Para que la OMC alcance este objetivo, el Vaticano presenta seis propuestas:

–«Para establecer un sistema de comercio orientado al desarrollo humano», la OMC debe tener en cuenta las consecuencias de cada una de sus decisiones para los países más pobres.

–«El régimen de comercio mundial debería apoyar la agenda de desarrollo de los países pobres».

–«En todo sector económico, incluido el sistema de comercio internacional, se deben establecer reglas precisamente para proteger a los más débiles. Las reformas en el acceso a los mercados para los productos de los países más pobres (en el sector agrícola, textil, etc.) no pueden dejarse a un lado de manera indefinida».
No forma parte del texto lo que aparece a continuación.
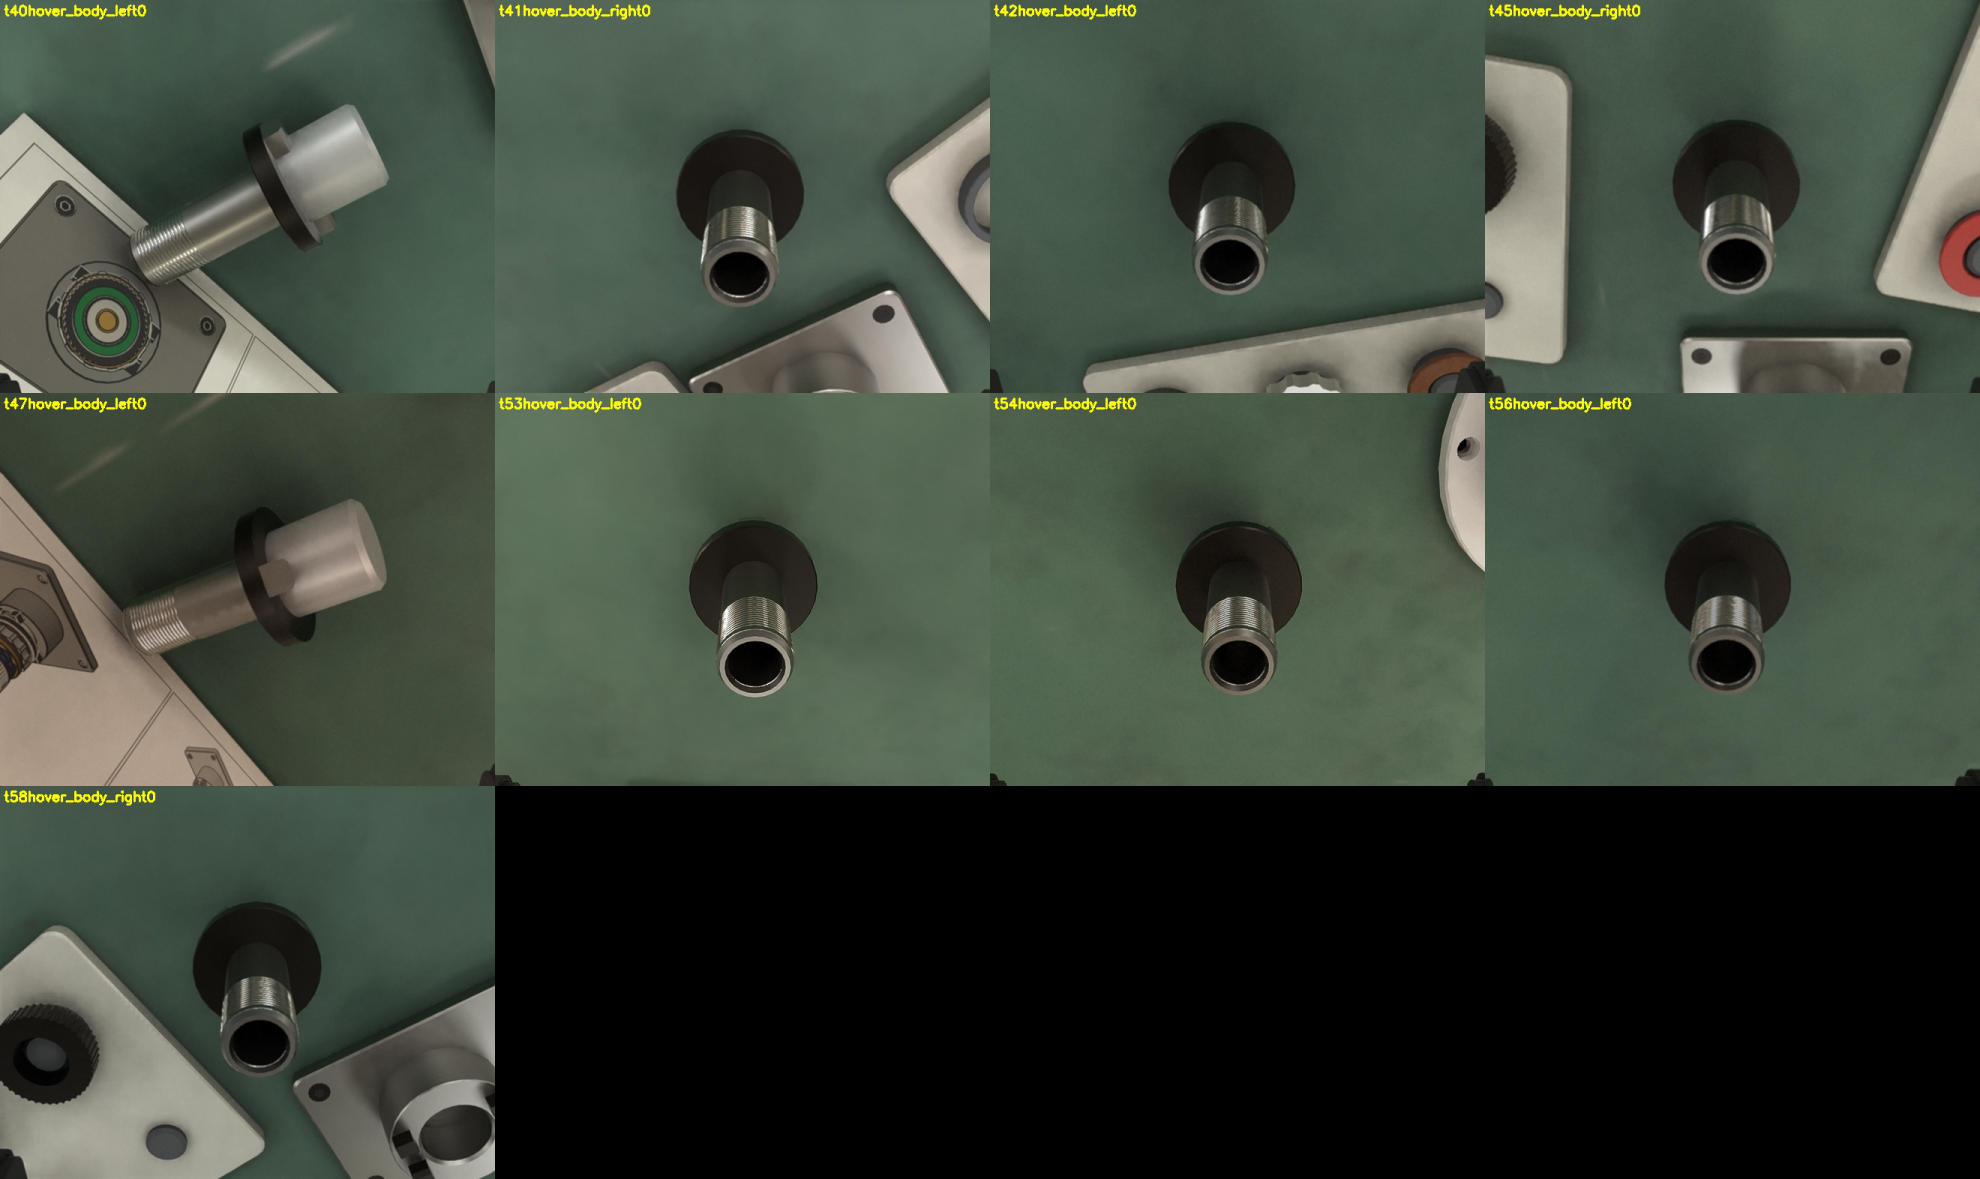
–«Hoy día, las naciones involucradas en el sistema de comercio internacional están lejos de estar en una situación paritaria», explica. Por tanto, las exportaciones de los países en vías de desarrollo deben poder beneficiarse de una mayor «flexibilidad», en un contexto de mercado abierto.

–Esto implica que el sistema comercial internacional sea complementado con «reglas asimétricas». Estas reglas, adaptadas a las diferentes situaciones, se explican por el hecho de que, «a causa de la caída de los precios de las mercancías y de la especialización en los productos, los países pobres en estos momentos pueden menos del comercio que los países industrializados».

–«No hay modelo de crecimiento económico o de comercio internacional sostenible a largo plazo si descuida la justicia social o margina grupos humanos o el desarrollo humano, incluso desde el punto de vista estrictamente económico».

El documento concluye afirmando: «Las relaciones políticas y económicas entre las naciones y pueblos necesitan construirse sobre nuevas bases. El propio interés y los esfuerzos por fortalecer las propias posiciones o el propio dominio deben ser dejados a un lado. Las naciones en vías de desarrollo deberían ser asistidas, con condiciones especiales de comercio para convertirse en auténticos socios en un orden internacional más justo».